Vita de Iêsoûs Kristos Theohuios selon Saint Loannes an 87



 
Citation :
Rouleau 17


C’était un moment atroce ! Quand je suis tombé sur la rue et que les gardes m’ont poussé à coup de sandale, j’étais si bouleversé par ce qui venait de se dérouler sous mon regard d’enfant que je n’ai pas senti la dureté du pavé ou celle des semelles. Les confidences de Kristos prenaient tout leur sens, et je saisissais enfin toute l’immensité de l’Histoire de cet homme. 
 
Je me relevais en pleurant et je parcourrais les chemins, ne sachant plus où aller… Les badauds m’observaient curieusement, certains apitoyés, d’autres amusés. Quand soudain, j’entendis la sonorité d’une trompette romaine... Instinctivement, je me suis guidé au bruit et mes pas me menèrent sur une grande place. 
 
La cohorte de légionnaire était assemblée autour de Kristos, Ponce et le Grand prêtre païen en tête, à cheval.

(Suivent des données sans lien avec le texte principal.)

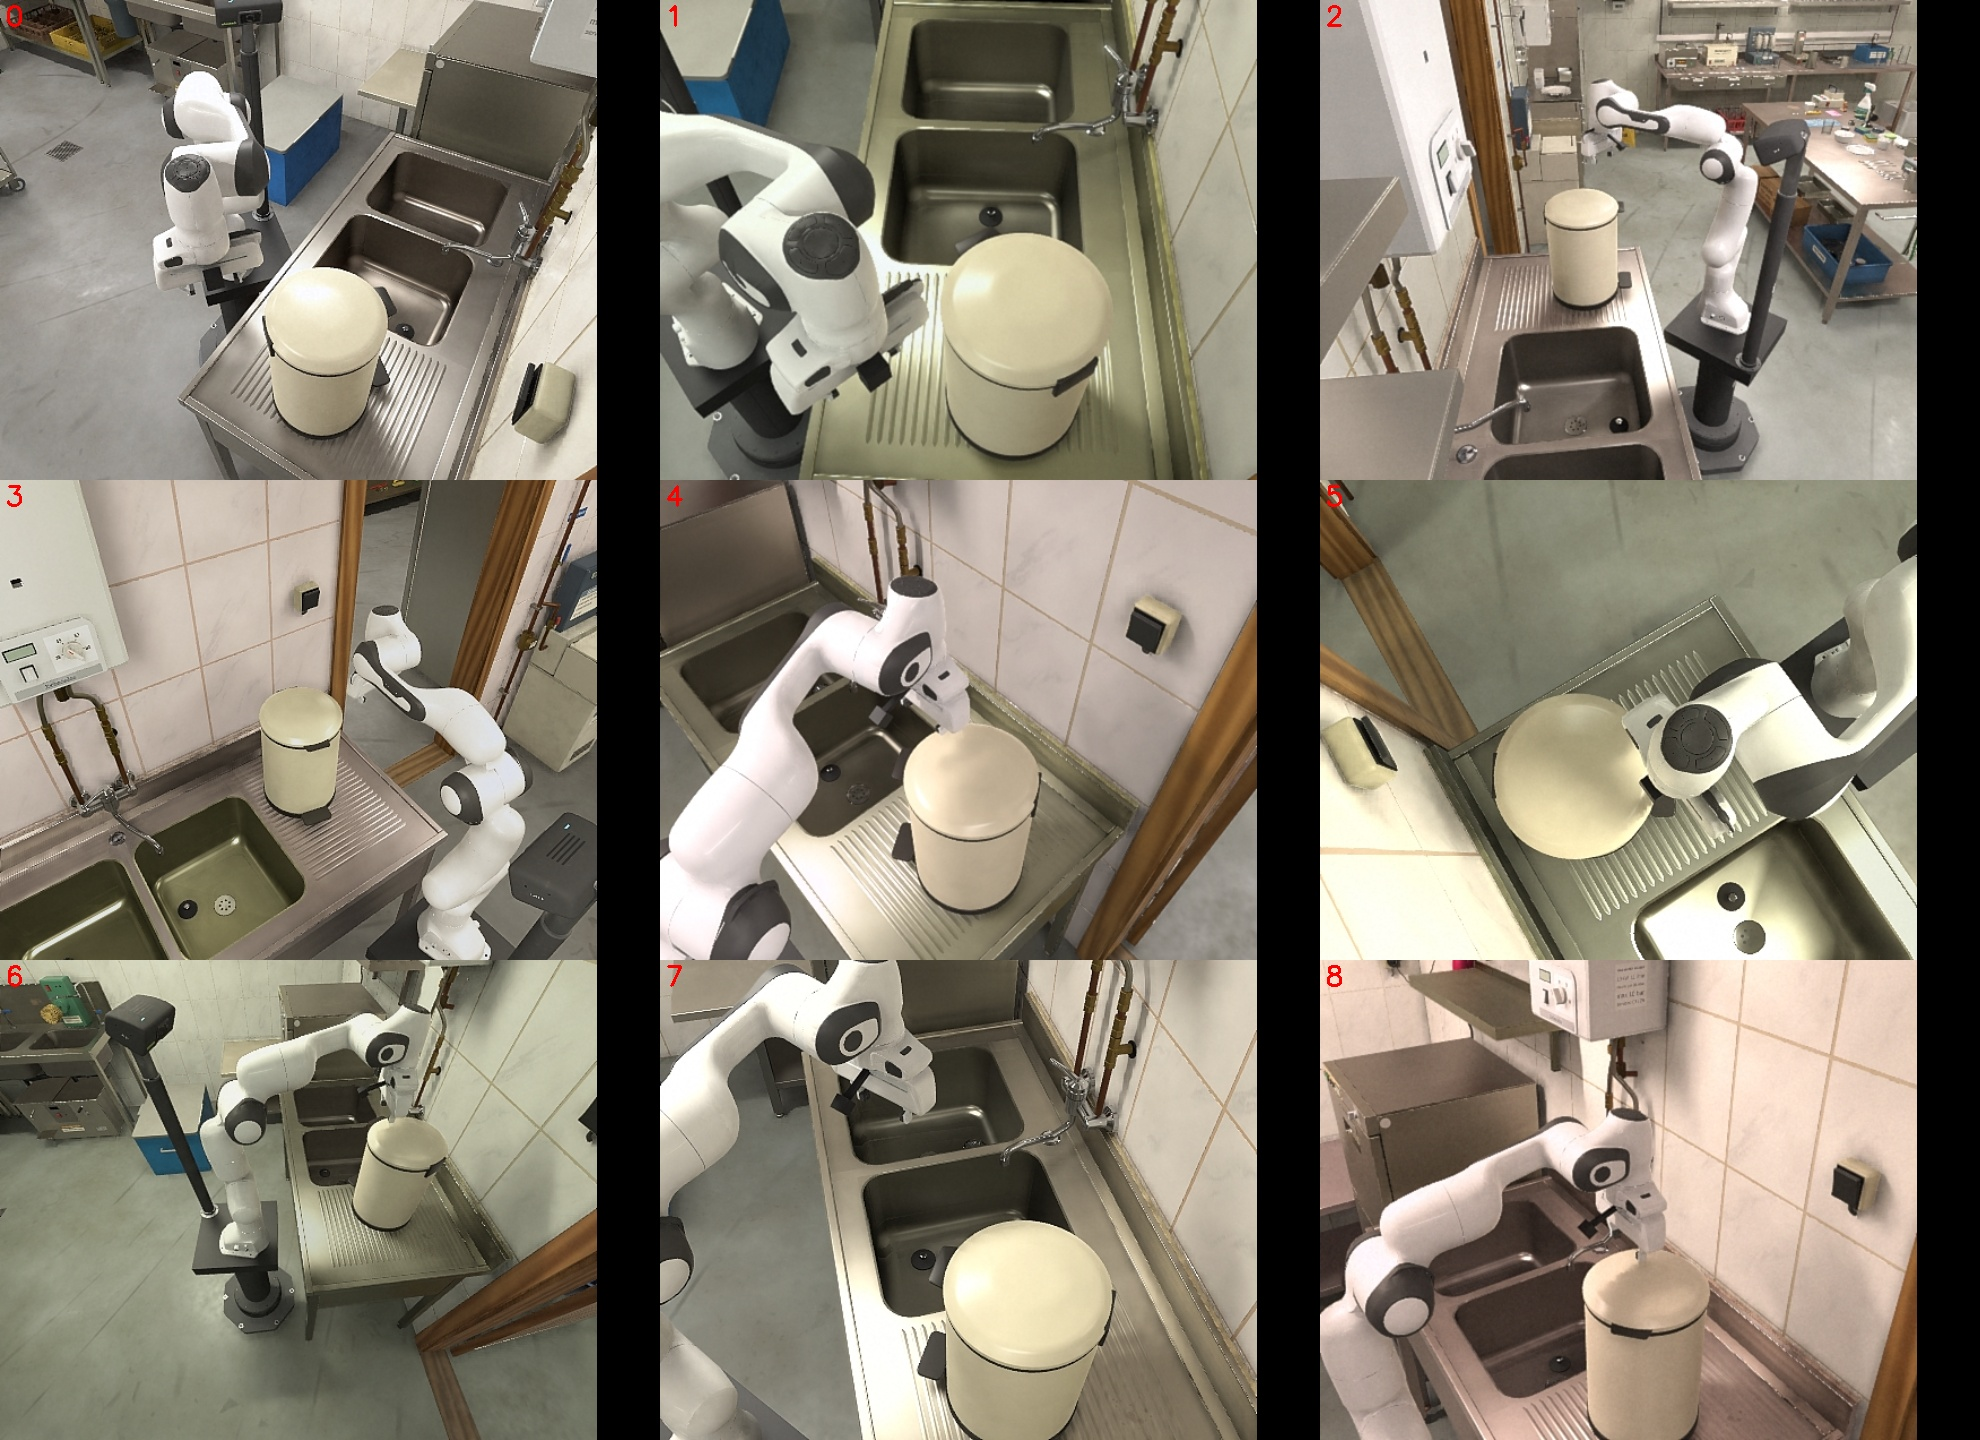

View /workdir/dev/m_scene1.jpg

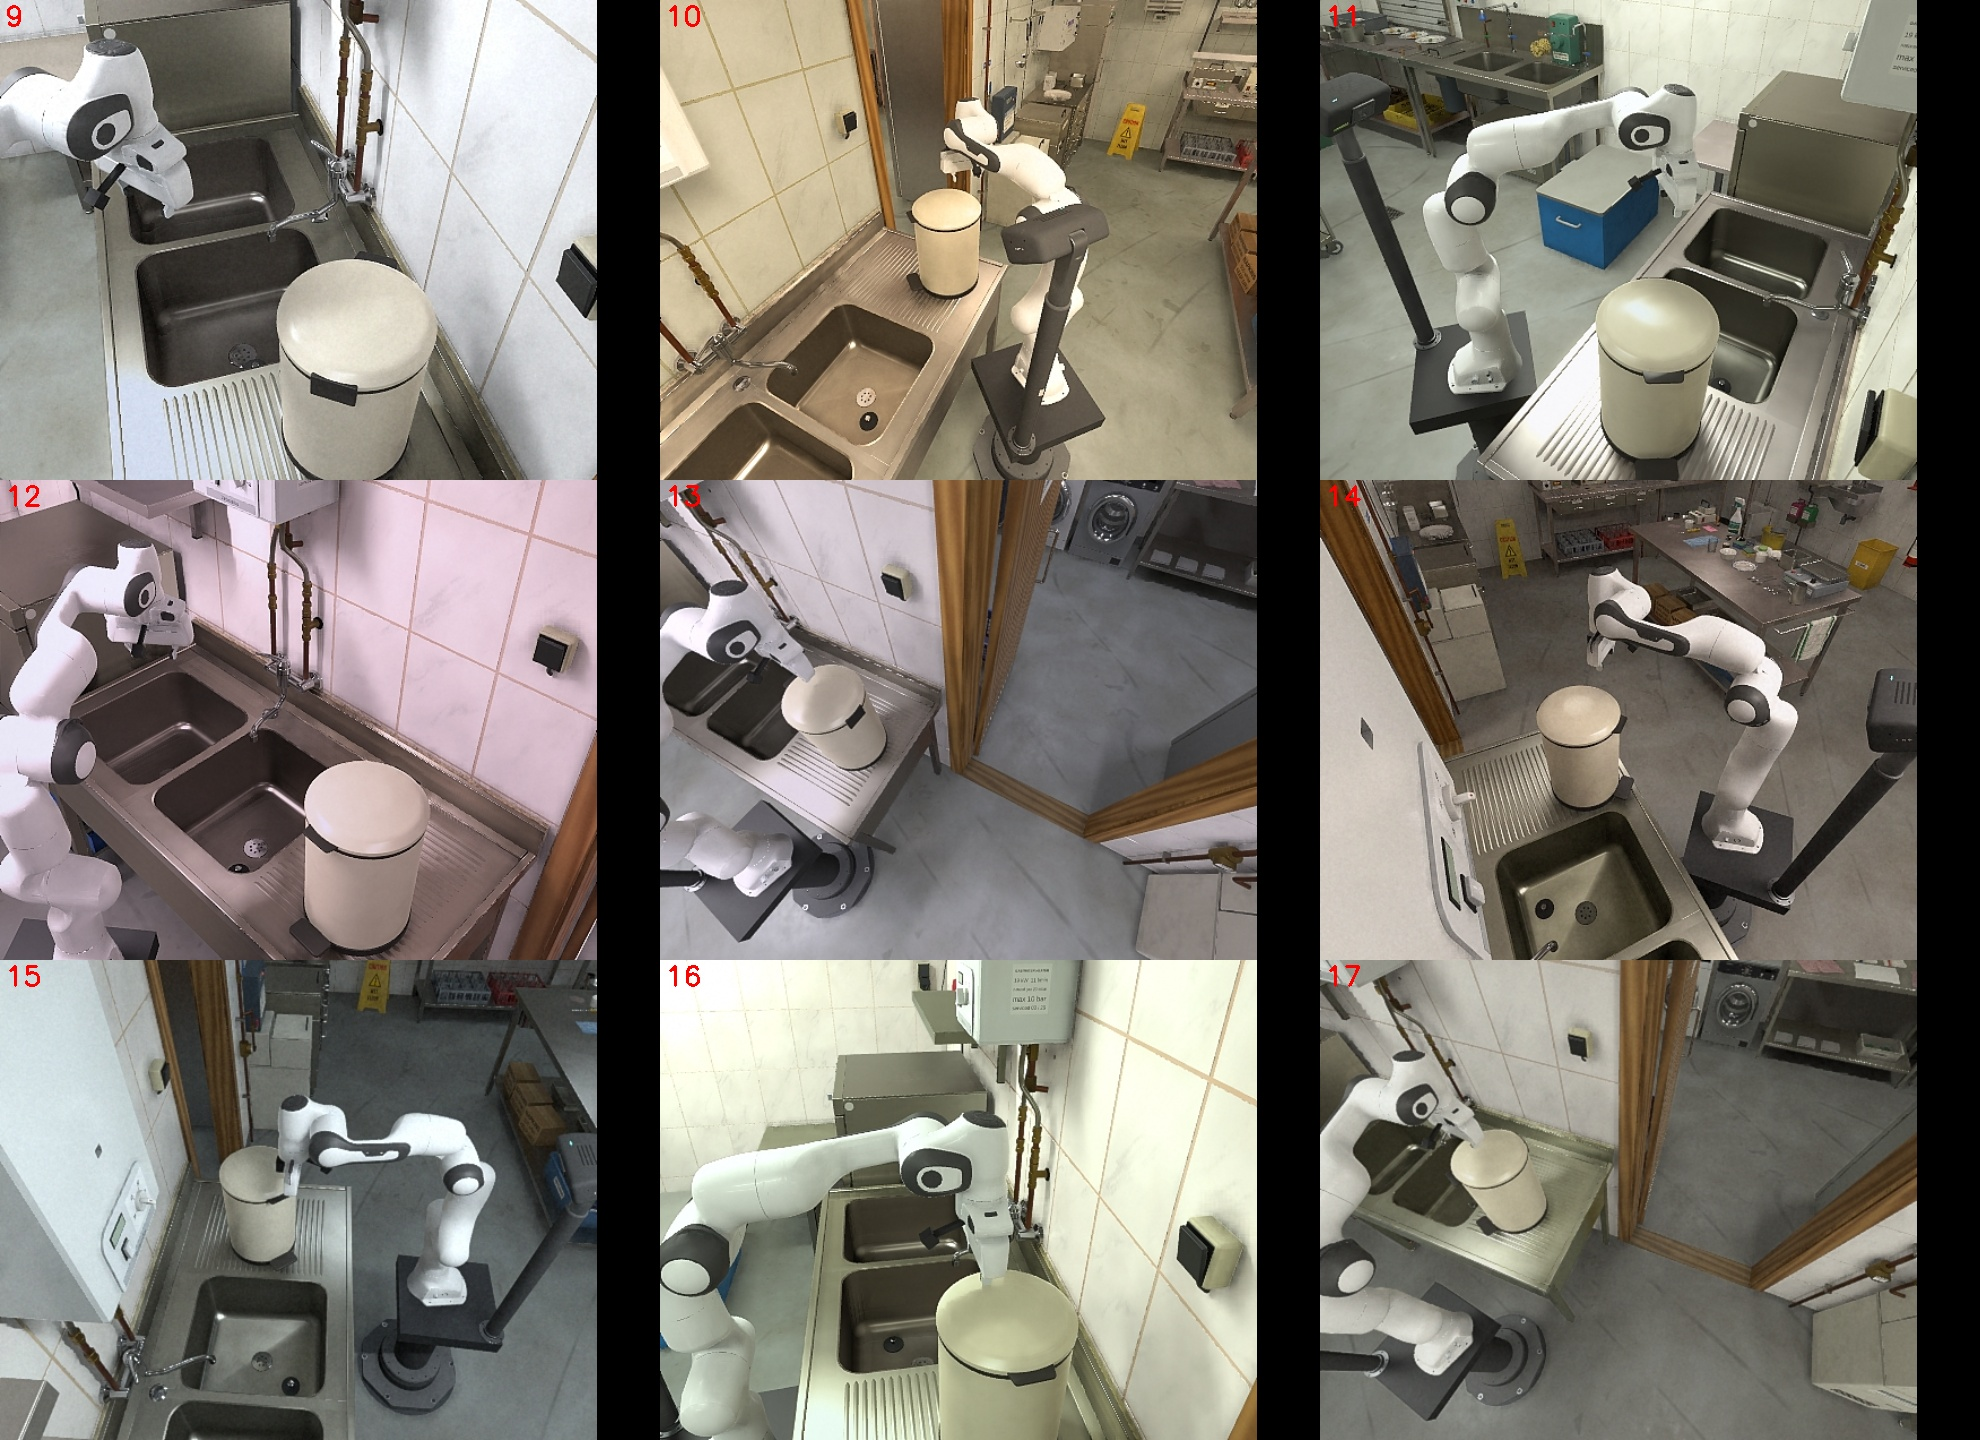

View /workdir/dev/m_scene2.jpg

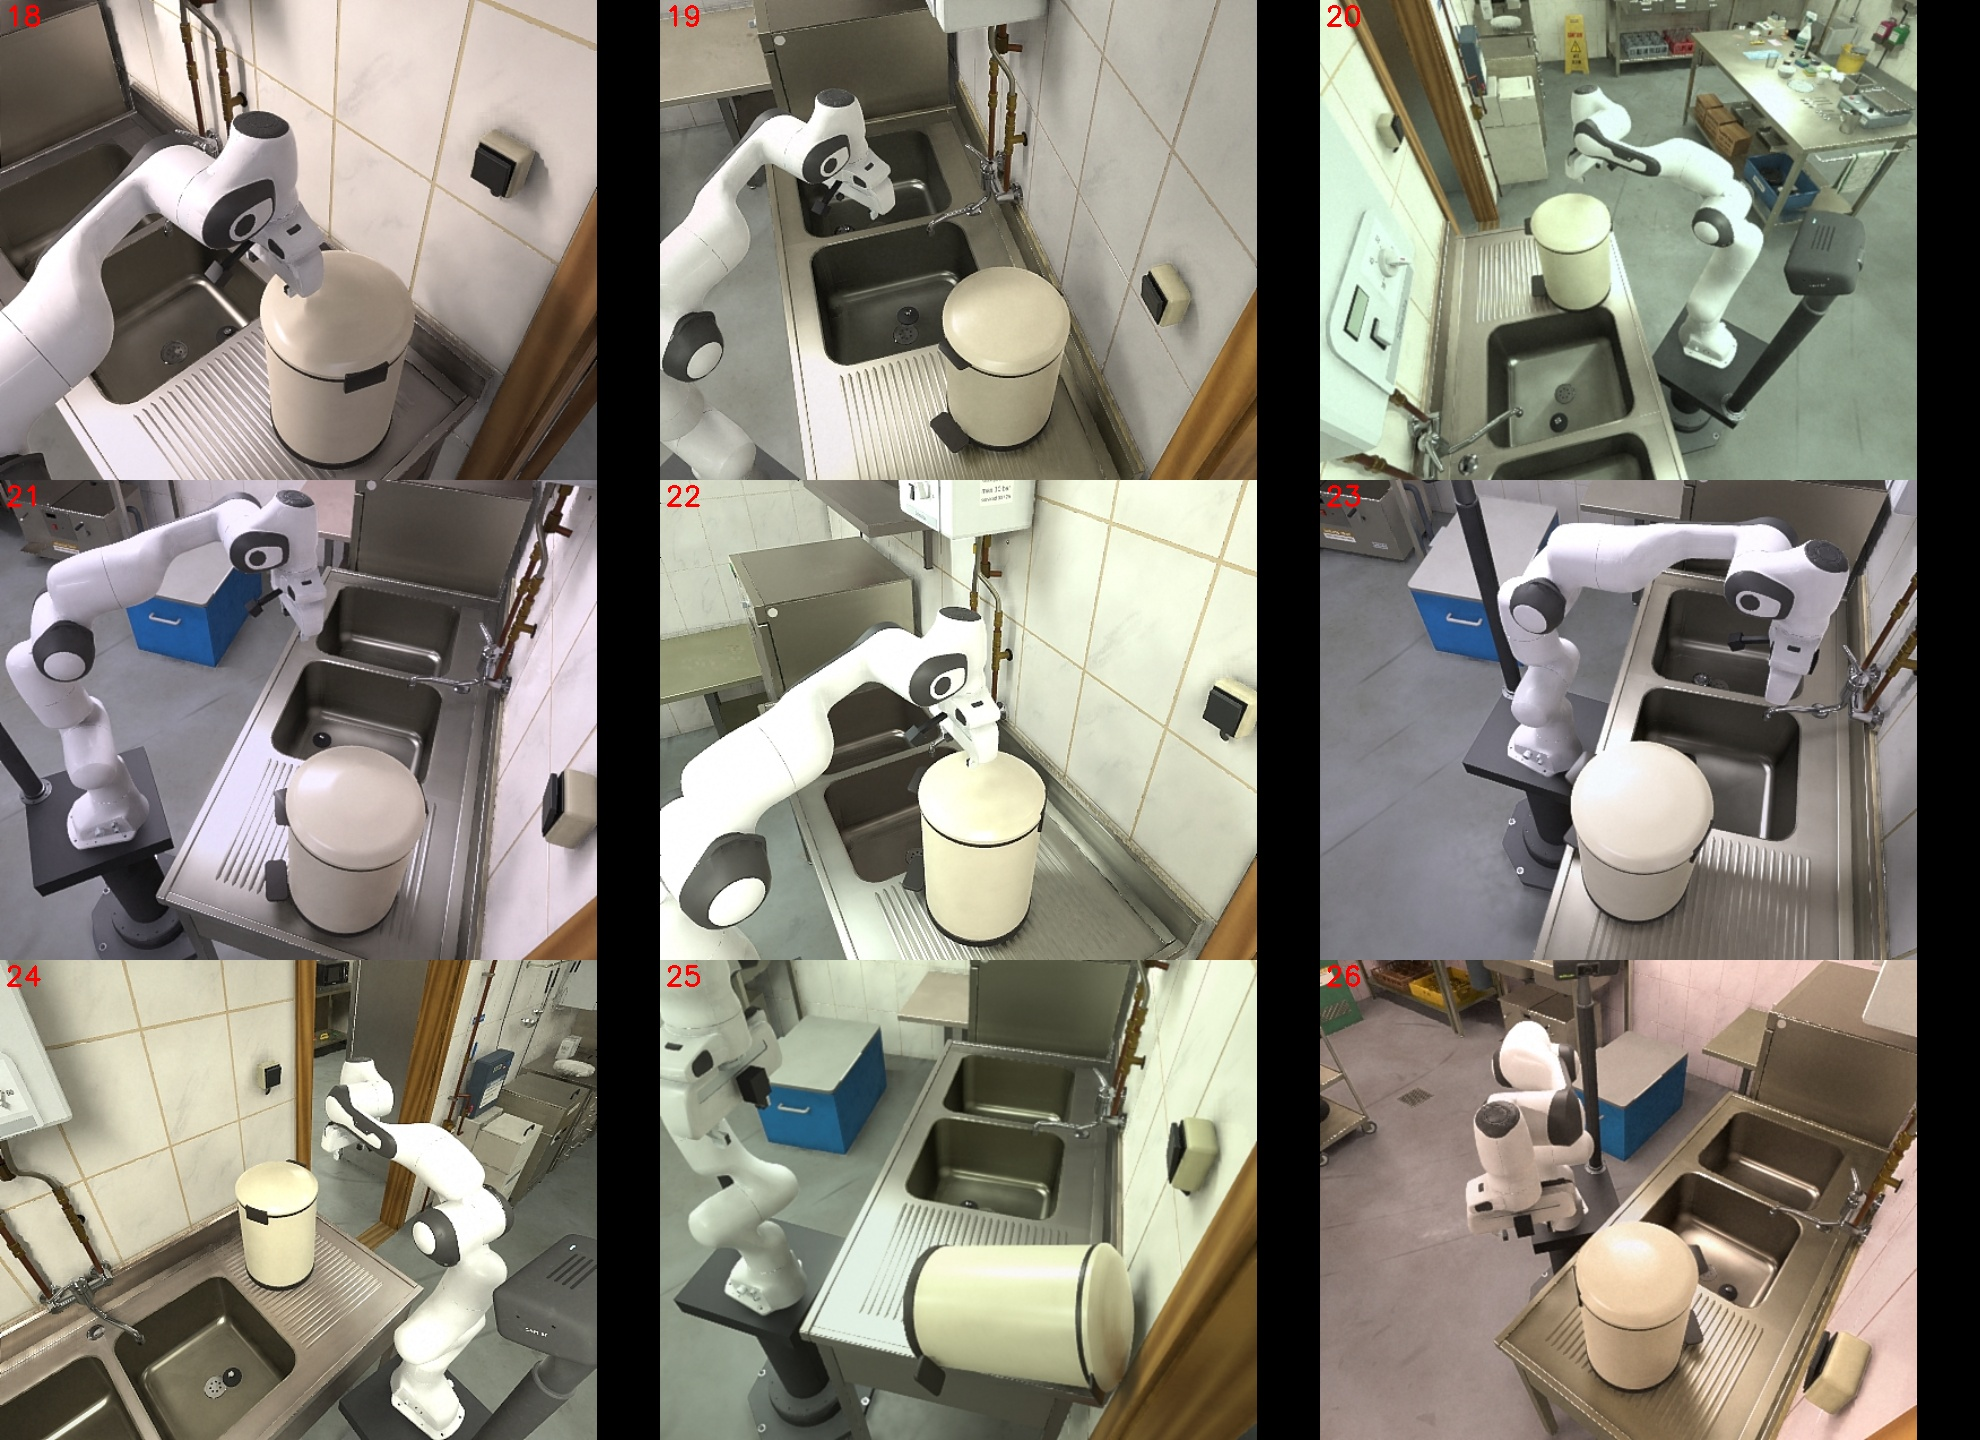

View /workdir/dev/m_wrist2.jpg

Tous montaient, d’un train lent, vers la colline des condamnés… Ils étaient suivis par une foule de plus en plus grande, dont la clameur emplissait les ruelles et montaient vers le ciel. 
Rien ne pouvait arrêter le convoi, pas même les cris de Magdala et des apôtres… 
 
Avec Kristos, on emmenait aussi deux autres condamnés pour spéculation, qui se nommaient Black et Decker. Ceux-là devaient être écartelés. 
 
La montée fut pénible, épuisante, surtout par ce jour chaud et lourd. Le soleil irradiait la nature et la ville en la recouvrant d’une chape de malaise et de tension. Mais cela n’empêchait pas la foule de monter et de pleurer la mort prochaine de celui qu’elle commençait à aimer. 
 
Pierre Ponce et le grand prêtre païen, eux qui ne se fatiguaient pas, car ils étaient à cheval, atteignirent bientôt le sommet de la colline. Voyant la foule s’amasser, ils décidèrent que la peine pour avoir troublé l’ordre de la cité et pour avoir prêché contre la croyance des prêtres impies se devait d’être exemplaire. 
 
Kristos fut fouetté pendant plus d’une heure par les gardes, mais jamais aucun cri n’échappa de sa bouche. Il endurait les pires souffrances avec un air calme et serein. 
 
Alors, les bourreaux raillèrent sa foi et insultèrent Dieu, espérant déchaîner sa colère. Mais jamais il ne répondit, même quand ils le ceinturèrent de cordes qu’ils tendirent avec des poulies selon les vœux du grand prêtre. 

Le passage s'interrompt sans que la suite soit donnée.